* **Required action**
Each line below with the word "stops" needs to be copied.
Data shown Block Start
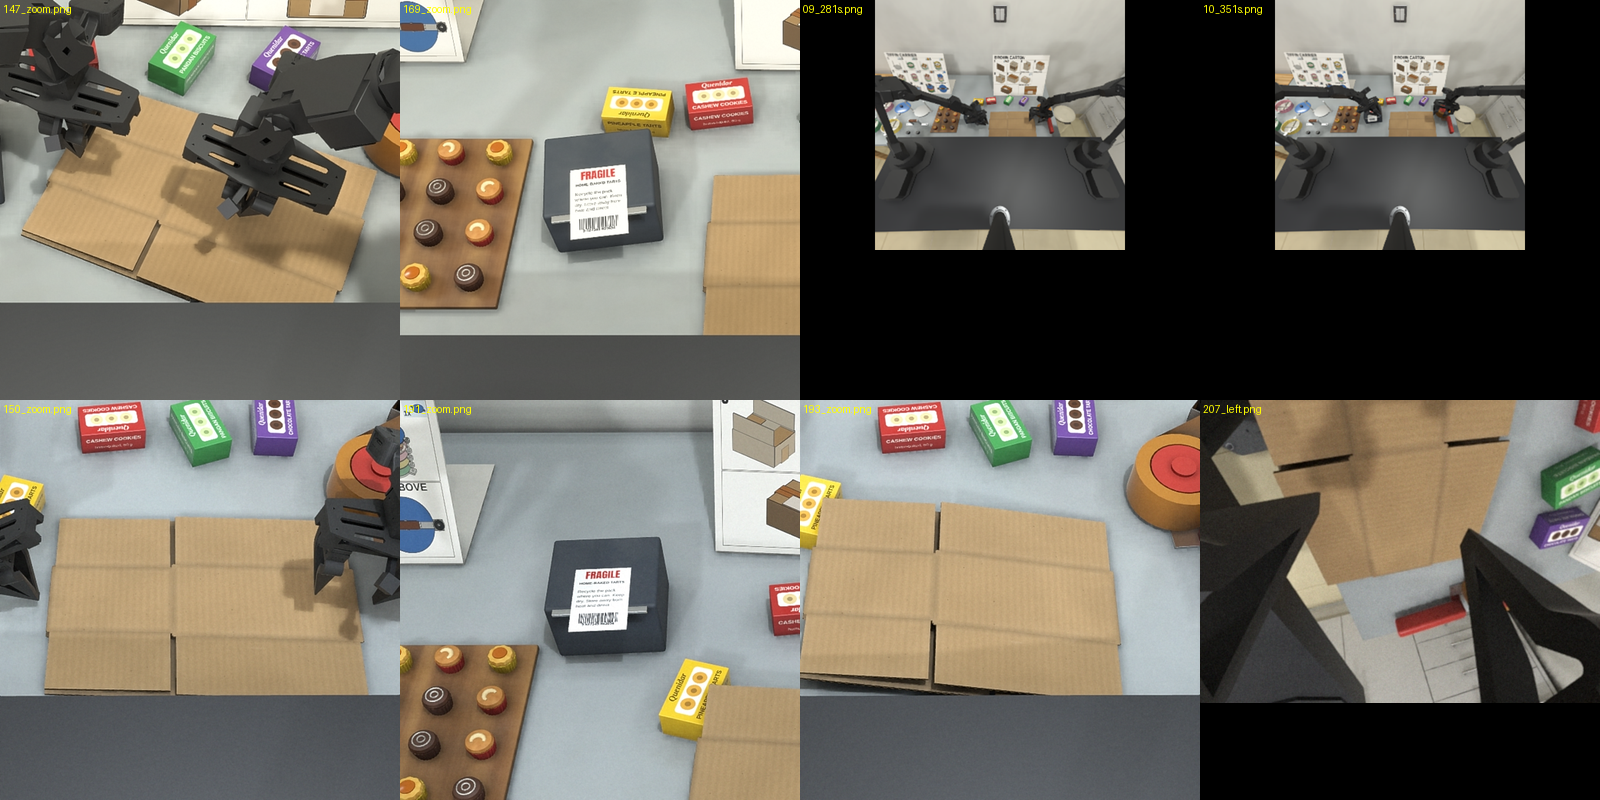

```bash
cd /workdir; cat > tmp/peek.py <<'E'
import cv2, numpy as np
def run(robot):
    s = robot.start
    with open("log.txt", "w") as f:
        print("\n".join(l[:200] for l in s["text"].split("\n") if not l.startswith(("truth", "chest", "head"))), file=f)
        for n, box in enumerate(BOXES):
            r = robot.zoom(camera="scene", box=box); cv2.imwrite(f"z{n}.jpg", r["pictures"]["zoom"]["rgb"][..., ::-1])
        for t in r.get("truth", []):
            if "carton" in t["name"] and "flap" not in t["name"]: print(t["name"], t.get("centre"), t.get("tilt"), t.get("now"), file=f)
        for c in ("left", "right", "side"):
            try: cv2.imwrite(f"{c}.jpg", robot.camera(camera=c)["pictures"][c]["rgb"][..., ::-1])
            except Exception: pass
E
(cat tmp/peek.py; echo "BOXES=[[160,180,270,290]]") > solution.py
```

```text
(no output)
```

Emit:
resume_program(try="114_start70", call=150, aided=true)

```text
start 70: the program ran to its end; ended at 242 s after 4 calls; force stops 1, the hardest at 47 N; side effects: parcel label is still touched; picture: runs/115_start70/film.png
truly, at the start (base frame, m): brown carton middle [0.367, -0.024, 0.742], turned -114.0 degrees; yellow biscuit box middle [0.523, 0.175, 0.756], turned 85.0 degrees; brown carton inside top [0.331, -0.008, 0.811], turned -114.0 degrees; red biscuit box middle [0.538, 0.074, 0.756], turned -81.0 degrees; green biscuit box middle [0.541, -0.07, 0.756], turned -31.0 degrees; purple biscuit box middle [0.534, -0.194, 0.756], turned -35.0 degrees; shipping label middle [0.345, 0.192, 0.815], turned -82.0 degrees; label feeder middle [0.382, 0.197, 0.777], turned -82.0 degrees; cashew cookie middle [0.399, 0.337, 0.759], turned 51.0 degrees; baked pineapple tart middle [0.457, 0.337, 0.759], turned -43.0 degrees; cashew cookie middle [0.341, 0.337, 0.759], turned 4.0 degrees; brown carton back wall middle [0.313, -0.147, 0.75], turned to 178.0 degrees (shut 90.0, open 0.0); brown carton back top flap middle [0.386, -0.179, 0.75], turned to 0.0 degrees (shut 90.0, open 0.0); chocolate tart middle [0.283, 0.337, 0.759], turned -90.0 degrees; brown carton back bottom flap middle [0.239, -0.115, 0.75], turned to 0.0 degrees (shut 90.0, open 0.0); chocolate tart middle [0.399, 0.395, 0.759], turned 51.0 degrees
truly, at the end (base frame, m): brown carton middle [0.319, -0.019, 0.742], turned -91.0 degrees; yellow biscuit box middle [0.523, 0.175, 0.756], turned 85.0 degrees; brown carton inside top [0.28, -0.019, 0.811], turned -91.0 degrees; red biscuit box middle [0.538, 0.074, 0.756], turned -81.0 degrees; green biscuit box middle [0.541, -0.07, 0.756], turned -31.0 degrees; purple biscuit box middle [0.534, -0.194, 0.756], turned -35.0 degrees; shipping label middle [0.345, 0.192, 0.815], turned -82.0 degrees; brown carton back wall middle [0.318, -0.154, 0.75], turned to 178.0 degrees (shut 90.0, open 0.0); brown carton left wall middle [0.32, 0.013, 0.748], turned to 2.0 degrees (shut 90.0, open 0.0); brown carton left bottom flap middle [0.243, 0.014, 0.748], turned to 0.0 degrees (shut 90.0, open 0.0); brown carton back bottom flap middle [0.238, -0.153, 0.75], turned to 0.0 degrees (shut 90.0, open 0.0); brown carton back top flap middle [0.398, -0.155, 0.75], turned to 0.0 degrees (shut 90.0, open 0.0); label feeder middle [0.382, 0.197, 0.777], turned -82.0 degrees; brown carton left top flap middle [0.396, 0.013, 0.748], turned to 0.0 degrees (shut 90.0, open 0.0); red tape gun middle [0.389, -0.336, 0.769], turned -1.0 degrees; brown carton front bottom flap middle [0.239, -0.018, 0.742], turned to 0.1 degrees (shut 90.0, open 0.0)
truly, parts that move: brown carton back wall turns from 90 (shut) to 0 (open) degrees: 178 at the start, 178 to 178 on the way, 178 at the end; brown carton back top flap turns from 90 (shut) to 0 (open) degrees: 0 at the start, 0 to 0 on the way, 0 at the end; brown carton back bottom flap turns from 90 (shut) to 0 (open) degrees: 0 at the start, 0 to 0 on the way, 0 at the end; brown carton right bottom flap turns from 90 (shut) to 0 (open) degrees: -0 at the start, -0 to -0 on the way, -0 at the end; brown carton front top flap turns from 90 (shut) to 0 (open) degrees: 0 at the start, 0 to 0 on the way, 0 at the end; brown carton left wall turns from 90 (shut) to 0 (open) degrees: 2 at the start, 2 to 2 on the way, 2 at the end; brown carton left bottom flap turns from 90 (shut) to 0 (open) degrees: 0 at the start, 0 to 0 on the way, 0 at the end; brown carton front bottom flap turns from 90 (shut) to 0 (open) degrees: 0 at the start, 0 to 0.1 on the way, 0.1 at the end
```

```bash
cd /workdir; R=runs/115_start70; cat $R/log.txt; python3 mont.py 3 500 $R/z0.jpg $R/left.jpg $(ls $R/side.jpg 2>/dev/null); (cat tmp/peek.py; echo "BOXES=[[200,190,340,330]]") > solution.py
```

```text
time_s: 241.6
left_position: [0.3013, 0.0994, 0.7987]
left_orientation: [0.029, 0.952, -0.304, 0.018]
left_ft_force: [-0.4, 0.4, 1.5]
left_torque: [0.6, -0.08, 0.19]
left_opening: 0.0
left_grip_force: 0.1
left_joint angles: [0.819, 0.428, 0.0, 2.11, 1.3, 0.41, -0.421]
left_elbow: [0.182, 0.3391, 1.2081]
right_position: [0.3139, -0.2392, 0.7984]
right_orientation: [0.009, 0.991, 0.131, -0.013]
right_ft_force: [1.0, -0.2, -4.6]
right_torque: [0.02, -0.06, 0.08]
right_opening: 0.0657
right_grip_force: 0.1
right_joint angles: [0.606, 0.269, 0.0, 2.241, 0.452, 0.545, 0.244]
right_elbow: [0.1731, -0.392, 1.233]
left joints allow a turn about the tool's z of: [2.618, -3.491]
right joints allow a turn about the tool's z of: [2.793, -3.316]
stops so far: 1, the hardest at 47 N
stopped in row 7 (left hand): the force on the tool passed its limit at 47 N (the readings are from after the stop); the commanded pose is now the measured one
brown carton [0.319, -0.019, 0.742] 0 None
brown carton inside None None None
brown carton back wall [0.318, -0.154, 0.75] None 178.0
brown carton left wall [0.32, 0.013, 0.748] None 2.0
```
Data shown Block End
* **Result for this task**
start 70: the program ran to its end; ended at 242 s after 4 calls; force stops 1, the hardest at 47 N; side effects: parcel label is still touched; picture: runs/115_start70/film.png
stops so far: 1, the hardest at 47 N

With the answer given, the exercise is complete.